Data collected through the line operations safety audit (LOSA) process “have shown that the source of a large number of errors is the lack of efficient training” and that LOSA represents “the best information to improve training systems, crew resource management and flight proficiency checks, and to refine standard operating procedures,” according to Roohollah Khoshkhoo, one of the authors of a paper presented at the 64th annual International Air Safety Seminar, held in Singapore in November 2011.1 A flight safety and operations quality expert at IranAir, he described the first LOSA conducted at the airline in 2009, its operational findings and their application to crew training for threat and error management. A second LOSA was conducted to determine the improvement since the first.
The authors compared LOSA with other proactive safety programs, quick access recorder (QAR)/flight data recorder (FDR) analysis and line checks. “QAR/FDR [analysis] cannot identify human behavior or flight crew performance and environmental context; it also has a high cost-to-efficiency ratio,” they said. “The other method is the line check to evaluate pilots’ performance, and it can be punitive for pilots who fail.
Therefore, pilots are under high pressure to fake qualification and capability. LOSA is non-jeopardy assurance for pilots. It avoids the weaknesses of the two other methods. LOSA is different from and complementary to other proactive safety programs.”
The authors said, however, that LOSA is only a tool for collecting data, not itself a solution: “After LOSA data collection, the organization must analyze the data, find problems to investigate and react in ways that improve safety.”
In the first LOSA, observed data were collected during three months. Following that, a LOSA steering committee checked the data and input them to analytical software. Based on the analysis, the committee devised goals for improving crews’ ability to counter threats and avoid errors.
Threats are “uncontrollable external conditions for the flight crew and must be managed by them,” the authors said. They are of two types — expected and unexpected. “Expected threats, like thunderstorms, can be anticipated by the flight crew,” they said. “Unexpected threats, such as cargo loading error by ground staff, occur suddenly. The flight crew has no advance warning.”
Errors are “crew actions that lead to a deviation from crew or organizational intentions or expectations.” They come in three varieties: spontaneous; linked to threats; and an error chain that causes further errors. “Many errors are managed, but the others lead to another error or undesired aircraft state (UAS), possibly culminating in an accident,” the authors said. UASs are either aircraft deviations or incorrect configuration.
“Threats must be recognized at the best time, because after an accident or incident it’s too late to investigate threats,” they said. “On the other hand, by LOSA most threats can be proactively identified.”
At the time of the first LOSA, IranAir had mixed aircraft fleets including Boeing 727s and 747s, Airbus A300s, A310s and A320s, and Fokker 100s. “LOSA was undertaken on all fleets both on short-haul domestic and medium-haul international routes,” the authors said. A minimum of 10 LOSA observations for each fleet were obtained in both the first and second LOSAs.
In the first LOSA, 73 percent of flights involved at least one threat, with an average of 2.19 threats per flight. The greatest number of threats on one flight was seven.
Half the threats occurred during the preflight/taxi phase, the highest percentage. In descending order of percentage, other threats occurred in descent/approach/landing, takeoff/climb and cruise, which was equal to taxi/parking.
Threat types in the first LOSA were analyzed according to whether they were associated with the environment or the airline. About one-third were environmental; two-thirds were airline-associated threats. Environmental threats were more or less equally divided among adverse weather, air traffic control and “other.” Airline-related threats were most often associated with aircraft malfunction or the minimum equipment list.

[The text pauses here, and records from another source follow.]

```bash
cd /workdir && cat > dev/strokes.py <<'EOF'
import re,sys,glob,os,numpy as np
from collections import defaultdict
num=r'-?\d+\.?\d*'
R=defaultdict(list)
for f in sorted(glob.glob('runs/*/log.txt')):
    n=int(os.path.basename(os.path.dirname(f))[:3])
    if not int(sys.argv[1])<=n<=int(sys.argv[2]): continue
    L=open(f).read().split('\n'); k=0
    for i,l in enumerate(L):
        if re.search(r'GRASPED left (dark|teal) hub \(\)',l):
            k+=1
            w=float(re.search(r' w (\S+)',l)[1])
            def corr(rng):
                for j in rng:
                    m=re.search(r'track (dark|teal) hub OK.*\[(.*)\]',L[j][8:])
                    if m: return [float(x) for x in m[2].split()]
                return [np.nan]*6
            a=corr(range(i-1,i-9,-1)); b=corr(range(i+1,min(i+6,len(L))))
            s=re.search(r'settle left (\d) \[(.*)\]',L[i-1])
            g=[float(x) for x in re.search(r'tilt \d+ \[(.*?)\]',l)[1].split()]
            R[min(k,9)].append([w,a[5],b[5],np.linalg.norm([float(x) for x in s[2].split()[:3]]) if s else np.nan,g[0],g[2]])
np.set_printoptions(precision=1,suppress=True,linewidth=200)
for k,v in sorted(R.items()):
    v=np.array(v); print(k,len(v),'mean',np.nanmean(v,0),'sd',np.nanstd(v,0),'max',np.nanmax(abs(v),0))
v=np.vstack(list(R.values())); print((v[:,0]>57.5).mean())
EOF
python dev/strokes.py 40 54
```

The first LOSA identified one or more flight crew errors on 94 percent of flights, with as many as 20 errors on a single flight.
“It is obvious that the preflight/taxi-out and then descent/approach/landing phases [had] the most errors,” the authors said.
“Based on the first LOSA results to detect threats and errors, some changes were made for improving and enhancing operational performance and training objectives,” the authors said. “[Changes were made] in standard operating procedures (SOPs) in some fleets, [and] stabilized approach and sterile cockpit policies in the operations manual. Considering the first LOSA results, related memos were sent to pilots of each fleet. Finally, useful changes were made in initial and recurrent training course syllabi, especially crew resource management and human factors.”
The changes generated as a result of the first LOSA paid off in the results of the second LOSA. Errors were categorized into technical and non-technical types, with subcategories of each. In every subcategory, the second LOSA showed improvement.
“The most frequent type of technical errors [was] SOP cross-verification, followed by briefing,” the authors said. “The most frequent type of non-technical error [was] crew-to-crew communication.”
- Khoshkhoo, R.; Goodarzi, F.; Sharafbafi, F. “Evaluation and Enhancing of Operational Performance and Training Objective in Accordance with Line Operations Safety Audit (LOSA).” Proceedings of the 64th annual International Air Safety Seminar. Flight Safety Foundation, November 2011.